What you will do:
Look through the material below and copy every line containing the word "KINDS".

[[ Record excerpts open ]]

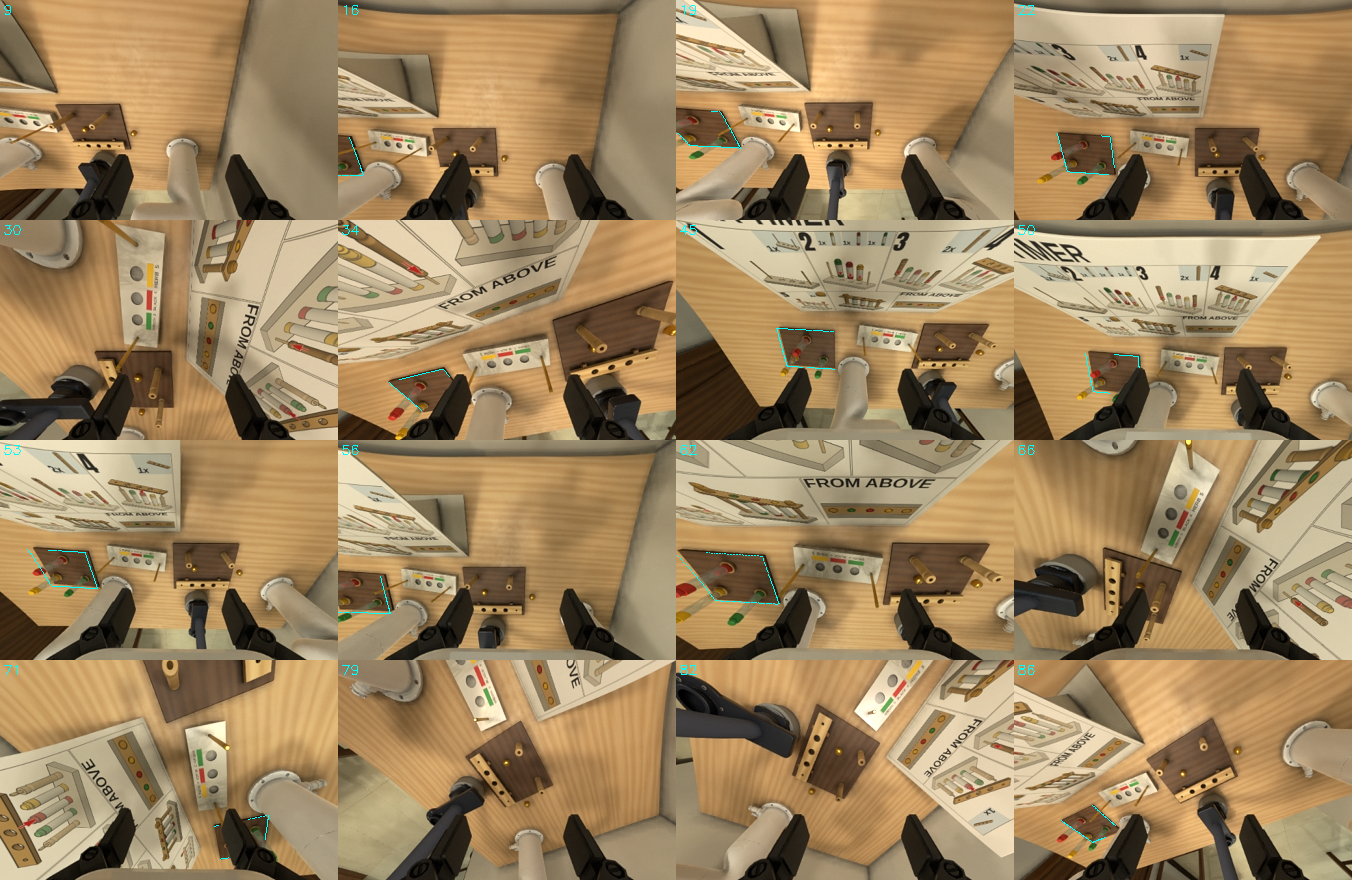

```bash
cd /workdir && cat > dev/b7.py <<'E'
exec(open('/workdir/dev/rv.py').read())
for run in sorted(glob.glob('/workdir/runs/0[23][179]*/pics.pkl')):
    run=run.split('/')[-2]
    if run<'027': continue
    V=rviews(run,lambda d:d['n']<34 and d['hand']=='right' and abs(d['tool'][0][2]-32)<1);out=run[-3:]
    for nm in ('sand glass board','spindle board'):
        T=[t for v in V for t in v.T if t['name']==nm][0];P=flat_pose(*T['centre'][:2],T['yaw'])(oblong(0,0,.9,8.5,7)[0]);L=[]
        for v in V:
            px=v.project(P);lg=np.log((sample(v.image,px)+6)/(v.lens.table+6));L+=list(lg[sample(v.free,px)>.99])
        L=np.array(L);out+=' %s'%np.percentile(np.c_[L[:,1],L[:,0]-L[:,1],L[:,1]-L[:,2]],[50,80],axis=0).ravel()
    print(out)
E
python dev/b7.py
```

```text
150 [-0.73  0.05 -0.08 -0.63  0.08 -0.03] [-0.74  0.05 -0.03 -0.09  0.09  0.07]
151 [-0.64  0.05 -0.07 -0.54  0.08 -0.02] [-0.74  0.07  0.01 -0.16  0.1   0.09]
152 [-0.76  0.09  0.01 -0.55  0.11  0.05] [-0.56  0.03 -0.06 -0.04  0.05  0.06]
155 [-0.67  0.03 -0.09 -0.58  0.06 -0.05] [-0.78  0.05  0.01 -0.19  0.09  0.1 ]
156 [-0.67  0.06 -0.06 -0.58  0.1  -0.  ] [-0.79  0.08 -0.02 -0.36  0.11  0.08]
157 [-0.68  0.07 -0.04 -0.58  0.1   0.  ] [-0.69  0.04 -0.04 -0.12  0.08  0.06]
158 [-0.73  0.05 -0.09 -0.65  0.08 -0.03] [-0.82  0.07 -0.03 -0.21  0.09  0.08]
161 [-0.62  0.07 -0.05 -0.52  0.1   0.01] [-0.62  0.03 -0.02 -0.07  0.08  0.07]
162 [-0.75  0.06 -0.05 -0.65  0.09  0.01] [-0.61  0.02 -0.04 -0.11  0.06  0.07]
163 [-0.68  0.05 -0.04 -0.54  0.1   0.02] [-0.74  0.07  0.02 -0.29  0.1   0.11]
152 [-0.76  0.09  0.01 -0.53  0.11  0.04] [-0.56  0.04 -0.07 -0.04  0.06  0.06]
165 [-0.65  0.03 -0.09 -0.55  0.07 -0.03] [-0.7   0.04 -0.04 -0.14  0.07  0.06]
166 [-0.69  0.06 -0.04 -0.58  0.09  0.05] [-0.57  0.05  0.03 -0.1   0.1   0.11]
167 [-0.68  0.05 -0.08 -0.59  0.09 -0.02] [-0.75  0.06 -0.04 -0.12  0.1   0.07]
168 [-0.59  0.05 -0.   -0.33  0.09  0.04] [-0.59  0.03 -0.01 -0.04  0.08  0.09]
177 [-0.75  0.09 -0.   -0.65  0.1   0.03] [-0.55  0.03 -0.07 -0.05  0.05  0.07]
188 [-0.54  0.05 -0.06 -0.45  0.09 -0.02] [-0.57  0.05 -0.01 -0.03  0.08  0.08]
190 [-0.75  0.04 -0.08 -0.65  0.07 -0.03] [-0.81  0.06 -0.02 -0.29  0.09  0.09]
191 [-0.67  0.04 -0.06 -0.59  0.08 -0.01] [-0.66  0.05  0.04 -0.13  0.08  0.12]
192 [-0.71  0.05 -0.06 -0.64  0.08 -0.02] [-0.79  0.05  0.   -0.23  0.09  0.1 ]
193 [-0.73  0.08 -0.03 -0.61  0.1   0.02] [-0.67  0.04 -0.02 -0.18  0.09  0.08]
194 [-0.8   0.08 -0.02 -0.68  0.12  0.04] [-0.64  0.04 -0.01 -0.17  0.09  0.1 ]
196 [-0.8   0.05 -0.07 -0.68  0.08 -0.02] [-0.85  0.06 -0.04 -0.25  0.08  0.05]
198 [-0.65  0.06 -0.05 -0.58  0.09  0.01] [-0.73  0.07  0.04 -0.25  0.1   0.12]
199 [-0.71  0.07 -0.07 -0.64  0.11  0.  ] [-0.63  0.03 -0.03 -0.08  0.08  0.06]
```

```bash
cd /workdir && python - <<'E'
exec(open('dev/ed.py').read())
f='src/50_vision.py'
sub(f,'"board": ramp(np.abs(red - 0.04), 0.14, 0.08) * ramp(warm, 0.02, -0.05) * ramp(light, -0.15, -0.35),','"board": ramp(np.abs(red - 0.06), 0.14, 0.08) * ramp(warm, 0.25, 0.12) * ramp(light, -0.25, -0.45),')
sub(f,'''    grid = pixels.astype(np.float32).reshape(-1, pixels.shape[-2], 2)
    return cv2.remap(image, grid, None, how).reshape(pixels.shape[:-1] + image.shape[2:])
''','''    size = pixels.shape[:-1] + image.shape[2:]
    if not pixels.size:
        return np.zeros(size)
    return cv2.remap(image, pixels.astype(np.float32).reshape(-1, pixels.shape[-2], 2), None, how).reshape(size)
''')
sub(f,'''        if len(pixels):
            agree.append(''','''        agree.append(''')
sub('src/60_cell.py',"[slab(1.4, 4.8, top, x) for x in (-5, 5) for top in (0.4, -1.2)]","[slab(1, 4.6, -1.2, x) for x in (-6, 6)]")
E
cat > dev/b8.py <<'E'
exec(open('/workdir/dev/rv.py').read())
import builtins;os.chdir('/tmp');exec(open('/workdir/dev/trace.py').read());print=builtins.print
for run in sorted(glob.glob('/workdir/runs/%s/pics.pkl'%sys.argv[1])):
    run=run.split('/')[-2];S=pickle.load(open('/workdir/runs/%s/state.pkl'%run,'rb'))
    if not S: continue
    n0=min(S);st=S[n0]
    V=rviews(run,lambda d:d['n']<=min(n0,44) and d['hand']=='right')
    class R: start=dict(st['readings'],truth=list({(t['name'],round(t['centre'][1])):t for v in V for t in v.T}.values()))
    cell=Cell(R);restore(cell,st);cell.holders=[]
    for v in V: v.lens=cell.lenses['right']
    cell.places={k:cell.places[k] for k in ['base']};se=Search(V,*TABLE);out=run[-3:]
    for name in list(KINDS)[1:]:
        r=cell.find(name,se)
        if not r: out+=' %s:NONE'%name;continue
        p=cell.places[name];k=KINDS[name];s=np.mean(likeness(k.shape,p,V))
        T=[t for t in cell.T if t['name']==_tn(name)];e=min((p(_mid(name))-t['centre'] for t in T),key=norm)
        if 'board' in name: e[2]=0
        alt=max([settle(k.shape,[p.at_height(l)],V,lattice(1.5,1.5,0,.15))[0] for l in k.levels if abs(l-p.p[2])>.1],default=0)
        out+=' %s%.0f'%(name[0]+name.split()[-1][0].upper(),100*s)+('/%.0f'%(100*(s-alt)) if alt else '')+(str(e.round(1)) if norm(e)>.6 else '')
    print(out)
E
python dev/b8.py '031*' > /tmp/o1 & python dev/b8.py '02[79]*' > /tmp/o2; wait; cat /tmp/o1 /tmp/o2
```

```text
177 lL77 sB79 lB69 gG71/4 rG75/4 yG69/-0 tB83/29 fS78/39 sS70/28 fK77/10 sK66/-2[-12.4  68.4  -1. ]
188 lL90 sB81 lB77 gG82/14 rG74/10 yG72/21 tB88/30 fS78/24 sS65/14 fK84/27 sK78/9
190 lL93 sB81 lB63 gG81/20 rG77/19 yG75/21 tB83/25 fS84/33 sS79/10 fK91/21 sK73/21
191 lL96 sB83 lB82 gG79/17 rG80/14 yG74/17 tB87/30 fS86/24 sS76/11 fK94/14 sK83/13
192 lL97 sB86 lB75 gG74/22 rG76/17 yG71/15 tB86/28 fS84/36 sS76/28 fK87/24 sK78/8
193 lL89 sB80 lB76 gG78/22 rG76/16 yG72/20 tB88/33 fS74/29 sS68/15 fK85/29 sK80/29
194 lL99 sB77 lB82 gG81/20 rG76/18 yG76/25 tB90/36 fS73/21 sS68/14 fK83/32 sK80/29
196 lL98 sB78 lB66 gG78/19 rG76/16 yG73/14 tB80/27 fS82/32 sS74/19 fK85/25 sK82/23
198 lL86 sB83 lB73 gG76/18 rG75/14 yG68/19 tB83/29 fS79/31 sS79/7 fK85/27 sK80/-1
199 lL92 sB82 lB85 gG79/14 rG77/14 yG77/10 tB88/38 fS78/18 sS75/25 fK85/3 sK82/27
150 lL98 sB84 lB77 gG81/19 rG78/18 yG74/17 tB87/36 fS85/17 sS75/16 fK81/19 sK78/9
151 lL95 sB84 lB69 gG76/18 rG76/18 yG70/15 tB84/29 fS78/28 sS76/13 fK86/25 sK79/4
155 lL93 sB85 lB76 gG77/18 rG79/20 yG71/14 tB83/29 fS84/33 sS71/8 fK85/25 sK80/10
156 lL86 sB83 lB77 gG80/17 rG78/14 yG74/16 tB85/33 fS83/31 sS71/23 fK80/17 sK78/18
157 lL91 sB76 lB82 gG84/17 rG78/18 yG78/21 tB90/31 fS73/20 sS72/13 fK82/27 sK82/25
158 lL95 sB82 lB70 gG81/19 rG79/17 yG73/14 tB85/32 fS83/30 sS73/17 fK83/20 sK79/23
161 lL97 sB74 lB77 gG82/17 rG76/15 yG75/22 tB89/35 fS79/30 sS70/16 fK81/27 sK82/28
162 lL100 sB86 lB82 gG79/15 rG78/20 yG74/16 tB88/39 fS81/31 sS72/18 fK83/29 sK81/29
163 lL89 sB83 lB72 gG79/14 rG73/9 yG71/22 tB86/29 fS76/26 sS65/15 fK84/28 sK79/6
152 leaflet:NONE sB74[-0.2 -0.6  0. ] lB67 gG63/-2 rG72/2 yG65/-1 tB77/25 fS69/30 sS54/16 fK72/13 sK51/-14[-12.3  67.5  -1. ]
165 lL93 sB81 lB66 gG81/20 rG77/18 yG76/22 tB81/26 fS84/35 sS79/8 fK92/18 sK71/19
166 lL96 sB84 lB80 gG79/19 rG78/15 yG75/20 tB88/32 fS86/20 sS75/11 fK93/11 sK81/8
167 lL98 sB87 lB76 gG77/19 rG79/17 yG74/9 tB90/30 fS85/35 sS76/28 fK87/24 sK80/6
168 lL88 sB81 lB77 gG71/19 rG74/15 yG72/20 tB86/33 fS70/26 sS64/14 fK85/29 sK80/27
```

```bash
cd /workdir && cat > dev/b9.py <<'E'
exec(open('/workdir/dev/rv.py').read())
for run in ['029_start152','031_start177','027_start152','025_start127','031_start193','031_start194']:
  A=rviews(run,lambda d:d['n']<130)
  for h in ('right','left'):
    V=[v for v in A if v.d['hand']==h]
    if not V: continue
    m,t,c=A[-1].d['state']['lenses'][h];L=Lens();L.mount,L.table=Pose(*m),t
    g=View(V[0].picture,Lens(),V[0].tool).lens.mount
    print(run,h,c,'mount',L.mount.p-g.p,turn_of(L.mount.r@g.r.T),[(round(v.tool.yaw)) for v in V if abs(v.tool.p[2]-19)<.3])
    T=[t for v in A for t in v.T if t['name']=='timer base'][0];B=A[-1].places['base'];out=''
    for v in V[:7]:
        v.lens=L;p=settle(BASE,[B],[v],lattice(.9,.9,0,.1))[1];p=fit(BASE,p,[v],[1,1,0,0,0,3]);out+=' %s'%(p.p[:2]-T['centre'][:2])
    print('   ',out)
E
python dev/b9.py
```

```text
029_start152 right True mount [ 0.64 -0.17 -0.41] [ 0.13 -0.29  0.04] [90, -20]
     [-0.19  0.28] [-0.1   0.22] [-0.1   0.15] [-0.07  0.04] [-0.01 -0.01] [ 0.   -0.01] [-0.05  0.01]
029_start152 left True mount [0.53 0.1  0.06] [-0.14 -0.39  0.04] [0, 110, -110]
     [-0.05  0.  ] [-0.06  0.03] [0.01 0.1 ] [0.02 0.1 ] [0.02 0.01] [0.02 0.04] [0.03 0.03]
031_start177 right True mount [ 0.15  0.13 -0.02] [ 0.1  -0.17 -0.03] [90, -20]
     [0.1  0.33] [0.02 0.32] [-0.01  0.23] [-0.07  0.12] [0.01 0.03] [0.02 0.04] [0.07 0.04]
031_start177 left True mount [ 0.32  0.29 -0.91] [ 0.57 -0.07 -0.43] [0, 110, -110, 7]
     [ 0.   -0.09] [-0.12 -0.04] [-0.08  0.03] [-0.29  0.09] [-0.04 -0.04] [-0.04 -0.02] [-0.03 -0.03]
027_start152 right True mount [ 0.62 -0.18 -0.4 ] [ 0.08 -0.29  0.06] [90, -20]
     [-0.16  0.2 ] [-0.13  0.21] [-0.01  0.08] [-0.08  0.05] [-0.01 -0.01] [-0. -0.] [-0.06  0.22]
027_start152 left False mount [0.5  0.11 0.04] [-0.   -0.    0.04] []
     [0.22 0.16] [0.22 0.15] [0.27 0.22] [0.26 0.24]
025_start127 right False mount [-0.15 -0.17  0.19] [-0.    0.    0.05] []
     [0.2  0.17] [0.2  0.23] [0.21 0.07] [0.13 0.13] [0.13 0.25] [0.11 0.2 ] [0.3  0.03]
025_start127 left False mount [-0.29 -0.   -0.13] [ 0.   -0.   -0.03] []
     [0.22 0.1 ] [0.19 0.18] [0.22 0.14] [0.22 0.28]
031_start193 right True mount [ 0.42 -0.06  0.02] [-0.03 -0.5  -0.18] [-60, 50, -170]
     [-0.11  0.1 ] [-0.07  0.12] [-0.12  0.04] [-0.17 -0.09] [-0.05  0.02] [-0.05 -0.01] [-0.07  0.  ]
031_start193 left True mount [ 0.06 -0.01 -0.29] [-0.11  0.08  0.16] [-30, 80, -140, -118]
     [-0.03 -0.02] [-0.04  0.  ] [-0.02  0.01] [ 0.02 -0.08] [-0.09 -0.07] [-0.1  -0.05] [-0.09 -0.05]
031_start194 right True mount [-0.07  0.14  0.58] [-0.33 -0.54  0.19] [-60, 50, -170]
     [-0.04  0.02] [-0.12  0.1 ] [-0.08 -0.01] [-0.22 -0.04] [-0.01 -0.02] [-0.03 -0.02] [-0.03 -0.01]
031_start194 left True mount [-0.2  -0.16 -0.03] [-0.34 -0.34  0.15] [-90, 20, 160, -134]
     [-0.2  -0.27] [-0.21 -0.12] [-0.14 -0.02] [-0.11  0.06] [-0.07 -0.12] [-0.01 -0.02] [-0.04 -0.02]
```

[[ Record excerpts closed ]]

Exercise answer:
    for name in list(KINDS)[1:]:
        p=cell.places[name];k=KINDS[name];s=np.mean(likeness(k.shape,p,V))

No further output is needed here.